You are right that telling time on a tidally-locked planet is a little tricky. A few comments:

First, here is a simple article about tidally-locked planets if you are interested. http://nautil.us/blog/forget-earth_likewell-first-find-aliens-on-eyeball-planets

Second, beware that the L1, L2 and L3 points are unstable. L4 and L5 are stable (and indeed, Jupiter has large populations of asteroids lurking there) but, in the limit of strong tides (which would lock a planet's spin to its orbit), they are generally unstable on long (billion year) timescales although it depends on the details. Moons are also unstable in the limit of strong tides. If your system is old then the most reasonable bet is a planet on a nearby orbit (see here for details: https://planetplanet.net/2014/05/21/building-the-ultimate-solar-system-part-3-choosing-the-planets-orbits/)
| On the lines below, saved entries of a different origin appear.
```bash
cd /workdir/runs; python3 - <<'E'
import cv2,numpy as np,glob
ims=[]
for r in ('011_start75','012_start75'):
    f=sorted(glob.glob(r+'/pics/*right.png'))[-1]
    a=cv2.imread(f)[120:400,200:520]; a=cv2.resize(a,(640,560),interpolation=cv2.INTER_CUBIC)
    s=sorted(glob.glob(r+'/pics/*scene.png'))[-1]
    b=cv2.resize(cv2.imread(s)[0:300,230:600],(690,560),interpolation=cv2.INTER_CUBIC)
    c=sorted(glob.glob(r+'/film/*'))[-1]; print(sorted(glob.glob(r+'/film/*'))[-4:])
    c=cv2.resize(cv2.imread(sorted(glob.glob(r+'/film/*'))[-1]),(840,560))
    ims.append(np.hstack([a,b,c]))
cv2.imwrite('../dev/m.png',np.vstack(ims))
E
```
A nearby planet can appear very large. For instance, in the Kepler-36 planetary system, the larger planet appears as big as the full moon viewed from the smaller one when the two planets have their closest approaches.

Third, on a tidally-locked planet the stars move at the same rate as the planet orbits the star. In terms of what the sky would look like, I built up a much more complex system and went through how the sky would change. It should be of some help: https://planetplanet.net/2016/03/23/earth-with-five-suns-in-the-sky-when-would-night-fall/


As a general rule for a satellite tidally locked to the planet, in the short run the orbital period can by anything you want. The Earth's Moon is an example. In the long run, the orbital period of the small planet must equal the length of the larger planet's day, since tidal-locking mechanisms work both ways, although for an Earth/Jupiter type system the long run may be very long indeed. In the case of the Earth/Moon system the difference is driving the Moon outwards at a slow rate. In our case, the Sun is expected to go red giant before the Earth's day gets locked to the Moon, so you don't really need to worry about this for your larger system.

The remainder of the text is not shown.